Боль в голове прошла, вернее, он не думал о ней, все отошло на второй, пятый, десятый план. Власть набегающих одна за другой на него фраз действовала опьяняюще.
…Когда он быстро вошел в дом, в спальню, лихорадочно ища, чем записать все то, что успел удержать в памяти, он не сразу нашел карандаш. Когда же тот отыскался, не останавливаясь, сломав стержень и тут же вставив его в ломкое отверстие, Касторгин записал стихотворение на чистых местах подвернувшегося под руку томика Куприна.
…Немного остыв и полежав в постели, он встал, прошелся по дому и, найдя чистый лист бумаги и авторучку, не спеша, лишь с некоторыми исправлениями по ходу, переписал стихотворение, не раздумывая, обозначив вверху – «Мама»:
Я стал все чаще вспоминать
То, как любила ты встречать,
Как я любил тебе навстречу
Примчаться шалым издалече.
Наверно, было б так всегда,
Когда бы ни твои года.
Когда б ни срок, да боль за нас…
Вот уголечек и погас.
Что ж, был не самым я послушным,
Но наши души, наши души…
Они тянулись так друг к другу
В любую слякоть, дождь и вьюгу.
Им не дано разъединиться,
Мне часто сон счастливый снится:
Когда приду в твое далеко —
Тебе не будет одиноко.
И в сердце радость от надежды,
Что встретишь ты меня, как прежде.
У тех ворот, у самых вечных
Поговорим с тобой сердечно.
Но беспокойно просыпаюсь
И наяву я маюсь, маюсь:
Вдруг все не так, вдруг не замечу,
Тебя в том сонмище не встречу?
Что я пройду совсем чужой
Другою дальней стороной…
И боль твоя моей больней
Меня придавит вновь сильней.
О, как мне быть и что мне делать
С моей-то головою белой?
Я вновь беспомощен, как в детстве.
И никуда от этого не деться…
Мать Касторгина – Елизавета Петровна – умерла полгода назад, измучившись сама и намучив против своей воли окружающих.

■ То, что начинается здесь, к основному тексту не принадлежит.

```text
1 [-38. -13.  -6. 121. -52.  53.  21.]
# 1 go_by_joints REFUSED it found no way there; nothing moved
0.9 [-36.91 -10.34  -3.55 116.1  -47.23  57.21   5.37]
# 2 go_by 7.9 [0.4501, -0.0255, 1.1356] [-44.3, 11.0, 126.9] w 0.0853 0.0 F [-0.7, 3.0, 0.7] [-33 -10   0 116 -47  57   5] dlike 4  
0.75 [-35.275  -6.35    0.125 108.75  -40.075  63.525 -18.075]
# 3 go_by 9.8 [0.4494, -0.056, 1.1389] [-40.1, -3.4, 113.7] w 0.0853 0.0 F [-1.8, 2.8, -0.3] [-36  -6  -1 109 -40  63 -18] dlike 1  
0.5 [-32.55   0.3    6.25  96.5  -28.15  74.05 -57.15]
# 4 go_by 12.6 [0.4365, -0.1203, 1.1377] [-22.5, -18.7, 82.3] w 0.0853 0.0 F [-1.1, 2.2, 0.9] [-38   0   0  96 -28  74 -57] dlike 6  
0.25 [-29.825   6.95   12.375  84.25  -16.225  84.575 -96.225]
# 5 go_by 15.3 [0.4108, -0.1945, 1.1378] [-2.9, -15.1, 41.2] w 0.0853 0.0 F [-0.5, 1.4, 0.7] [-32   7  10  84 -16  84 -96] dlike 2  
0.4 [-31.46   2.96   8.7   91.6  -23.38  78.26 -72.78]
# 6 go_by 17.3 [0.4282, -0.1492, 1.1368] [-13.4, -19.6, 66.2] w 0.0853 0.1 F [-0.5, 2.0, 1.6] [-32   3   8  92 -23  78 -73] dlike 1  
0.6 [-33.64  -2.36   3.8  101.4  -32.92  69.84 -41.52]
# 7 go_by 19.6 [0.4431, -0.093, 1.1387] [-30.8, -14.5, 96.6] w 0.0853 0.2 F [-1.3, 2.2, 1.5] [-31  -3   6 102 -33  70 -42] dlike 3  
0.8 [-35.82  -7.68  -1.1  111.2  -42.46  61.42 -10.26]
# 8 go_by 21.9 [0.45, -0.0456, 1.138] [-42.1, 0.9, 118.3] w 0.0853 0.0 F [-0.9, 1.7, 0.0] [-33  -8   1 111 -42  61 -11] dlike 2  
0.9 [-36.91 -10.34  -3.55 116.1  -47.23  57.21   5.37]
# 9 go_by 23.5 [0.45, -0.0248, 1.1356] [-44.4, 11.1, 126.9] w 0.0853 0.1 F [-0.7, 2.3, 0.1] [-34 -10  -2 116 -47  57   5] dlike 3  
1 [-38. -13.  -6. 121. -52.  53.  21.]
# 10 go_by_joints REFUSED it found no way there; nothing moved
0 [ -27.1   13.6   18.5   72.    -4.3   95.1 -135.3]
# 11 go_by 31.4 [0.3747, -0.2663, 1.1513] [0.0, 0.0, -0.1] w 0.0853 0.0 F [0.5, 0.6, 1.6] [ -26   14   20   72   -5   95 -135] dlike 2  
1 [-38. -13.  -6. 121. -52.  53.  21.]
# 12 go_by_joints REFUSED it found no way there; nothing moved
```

Более года она после инсульта почти не вставала с постели. Иногда, когда сознание к ней возвращалось, она, опомнившись от забытья, тут же начинала плакать, приговаривая:
– Что же это я, детки, никак не умру-то? Измучила я вас, простите меня… простите.
Она и в восемьдесят своих лет, до самой смерти, любила и оберегала своих детей.
Все тяготы присмотра за матерью легли на ее единственную дочь Аню.
– Голубиная душа у вашей матушки, – говаривала соседка тетка Маша.